Before any treatment is offered, you will undergo three separate evaluations: a medical evaluation with our consultant anaesthesiologist, a psychiatric evaluation with our consultant psychiatrist, and a psychological evaluation with your KAP therapist. These three assessments together determine whether the programme is appropriate for you and, if so, how it should be tailored to your specific needs.

3. Preparation

If we proceed, the first phase of treatment is preparation. You will work with your KAP therapist over a structured series of sessions to build a strong therapeutic relationship, clarify what you are hoping to address, develop the framework you will draw on during the medicine sessions themselves, and answer any questions you have about the experience ahead of you. Preparation is not optional. It is a foundational part of how the programme works, and the quality of your preparation directly affects the quality of the therapeutic work you can do.

4. The Active Treatment Phase

The active treatment phase combines two integrated modalities, delivered in parallel.

The ketamine and KAP sessions. Ketamine is administered intramuscularly or intravenously, depending on what is clinically appropriate for you, in a calm and supervised therapy room. Your KAP therapist remains with you throughout. The therapist’s role during the medicine session itself is not to direct your experience, but to hold space for you. The deeper conversation, processing, and meaning-making come afterwards, during the integration sessions.

The TMS course. Alongside the ketamine and KAP sessions, you will undertake a structured course of TMS, scheduled to align with the neuroplastic window opened by the ketamine and to support the brain’s adaptation to the changes underway. Each TMS session is brief and sits comfortably within a normal day.

5. Integration

Each medicine session is followed by integration sessions with your KAP therapist. This is where the actual therapeutic work happens. Insights, images, emotions, and memories that emerged during the medicine session are explored in depth, and your therapist helps you make sense of them and translate them into changes you can sustain in your everyday life. Without integration, the benefits of ketamine tend to fade. With it, they have the opportunity to take root.
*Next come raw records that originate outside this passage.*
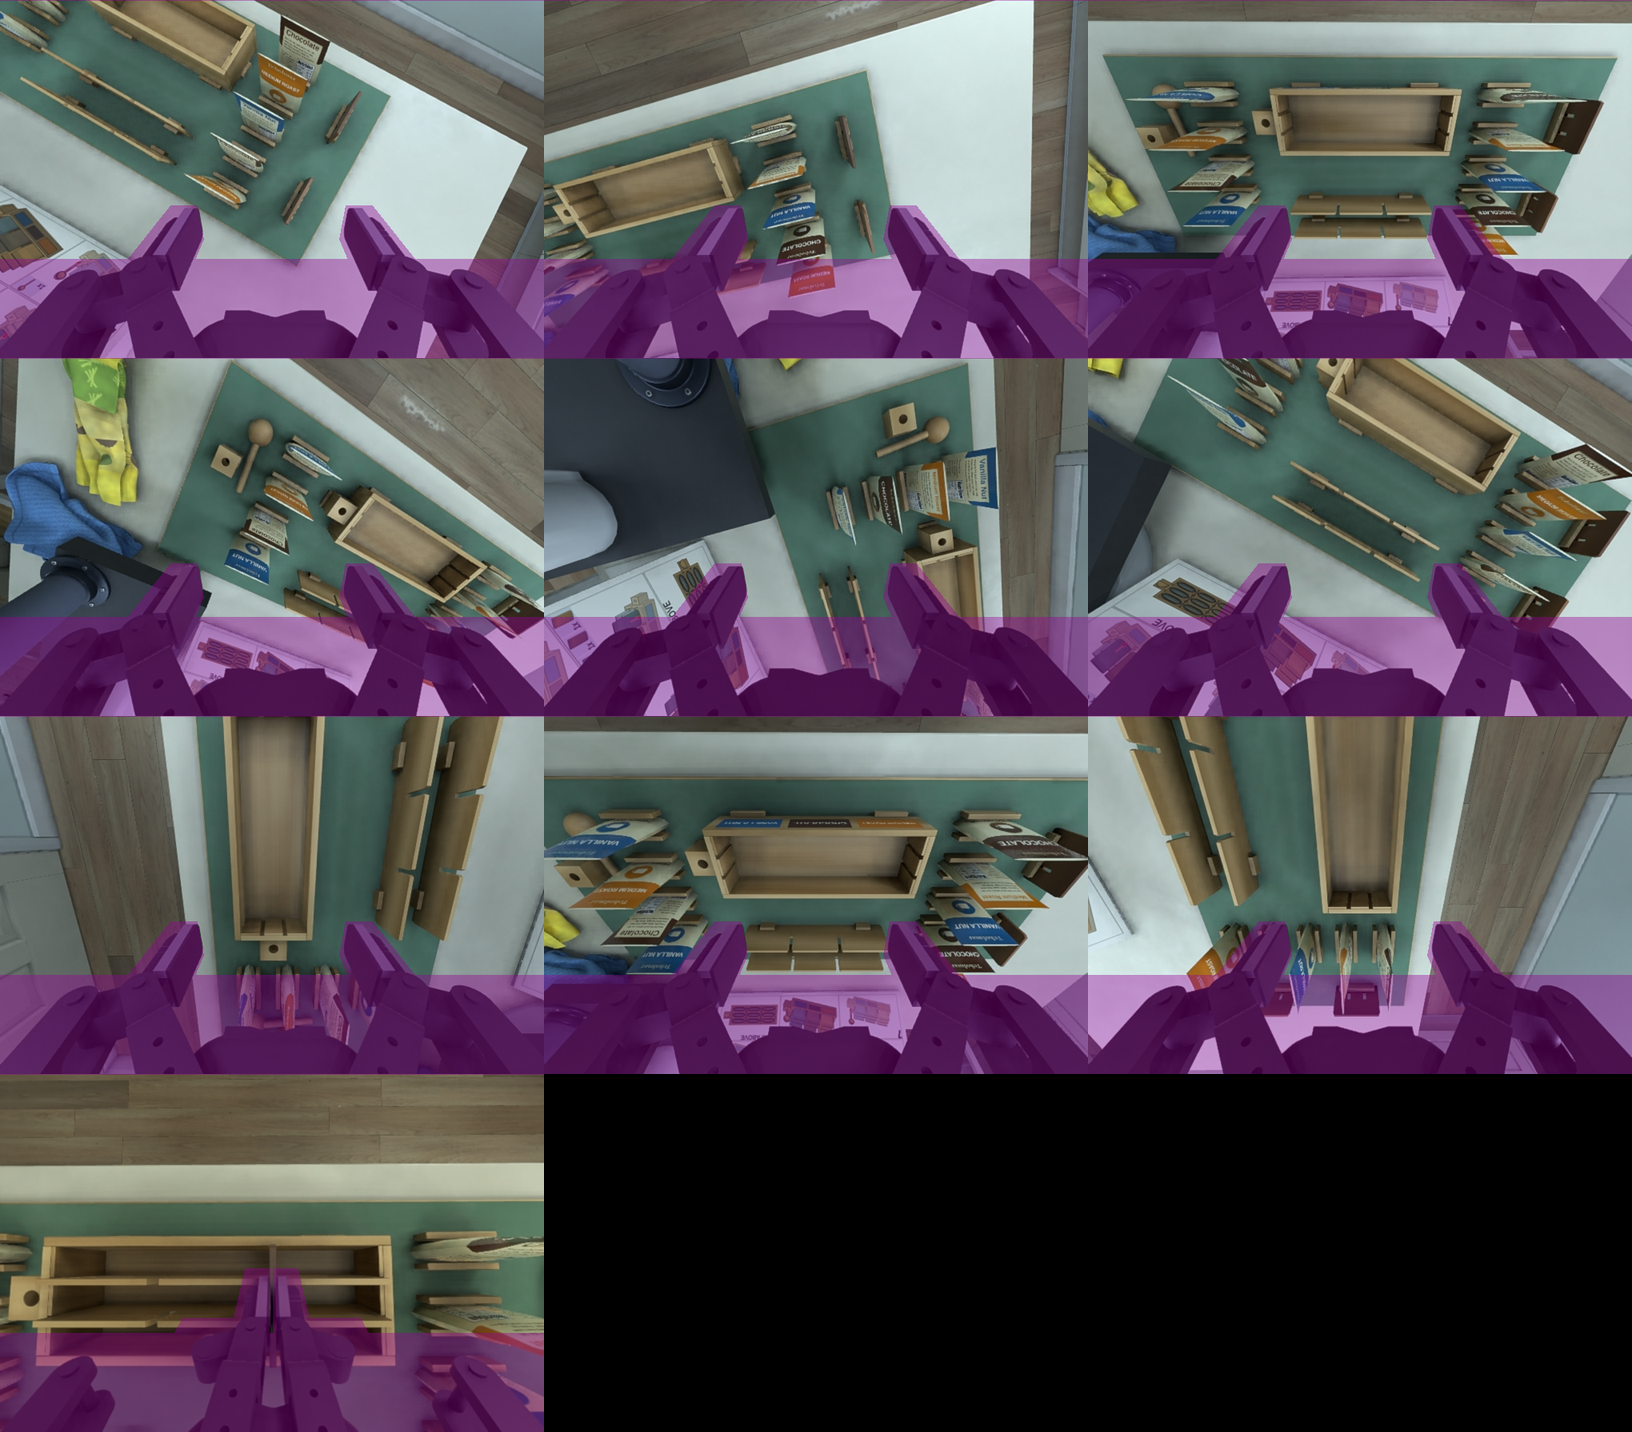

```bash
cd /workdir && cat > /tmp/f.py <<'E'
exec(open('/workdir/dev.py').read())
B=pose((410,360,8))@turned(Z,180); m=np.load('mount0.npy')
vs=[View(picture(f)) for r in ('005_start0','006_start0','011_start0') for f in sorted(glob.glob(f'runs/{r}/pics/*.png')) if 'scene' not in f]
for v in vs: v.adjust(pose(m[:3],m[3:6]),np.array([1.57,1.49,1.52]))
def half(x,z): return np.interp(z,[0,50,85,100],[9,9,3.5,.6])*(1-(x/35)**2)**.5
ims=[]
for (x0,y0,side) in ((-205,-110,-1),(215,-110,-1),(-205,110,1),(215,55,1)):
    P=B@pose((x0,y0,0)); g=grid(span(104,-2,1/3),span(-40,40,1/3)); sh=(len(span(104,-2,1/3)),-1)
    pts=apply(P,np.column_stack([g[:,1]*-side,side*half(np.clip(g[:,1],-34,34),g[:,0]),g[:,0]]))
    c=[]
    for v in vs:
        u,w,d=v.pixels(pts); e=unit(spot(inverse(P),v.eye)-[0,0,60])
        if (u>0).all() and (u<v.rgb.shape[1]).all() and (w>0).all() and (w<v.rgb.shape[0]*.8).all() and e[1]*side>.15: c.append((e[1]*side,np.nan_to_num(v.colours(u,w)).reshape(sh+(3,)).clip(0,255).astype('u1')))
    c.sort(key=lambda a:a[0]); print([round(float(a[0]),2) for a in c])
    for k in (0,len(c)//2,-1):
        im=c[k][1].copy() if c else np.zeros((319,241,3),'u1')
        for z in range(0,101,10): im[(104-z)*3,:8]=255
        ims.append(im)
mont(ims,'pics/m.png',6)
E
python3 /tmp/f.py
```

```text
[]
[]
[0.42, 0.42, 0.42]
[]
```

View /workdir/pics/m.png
6. Follow-Up and Outcome Review

After your initial course is complete, we conduct a structured follow-up review. This involves clinical interviews and validated outcome measures to assess your response, alongside an honest conversation about what comes next. Some people choose to engage in continuing therapeutic work; some may benefit from periodic top-up sessions; some reach a place where ongoing support is no longer needed. The shape of this stage is determined by you and your clinicians together.

What to Expect on the Day of a Session

For most people considering ketamine-assisted psychotherapy, the unknown is the most anxiety-inducing part. We want to remove as much of that uncertainty as possible.

You will arrive at our Galway clinic at the time arranged in advance. Please make sure you have eaten lightly that morning (your team will give you specific instructions in your preparation sessions) and that you have arranged for someone to collect you, as you will not be able to drive yourself home.

When you arrive, you will be welcomed into the clinic and shown into a quiet preparation area. A clinician will conduct routine pre-session observations, including blood pressure, heart rate, and a brief clinical check-in to confirm that it is safe to proceed.

You will then be brought into the therapy room. The space is purposefully calm: low lighting, comfortable seating, blankets, and an eye mask if you would like one. Most people choose to lie down. A curated soundtrack plays throughout the session, designed to support and accompany the experience.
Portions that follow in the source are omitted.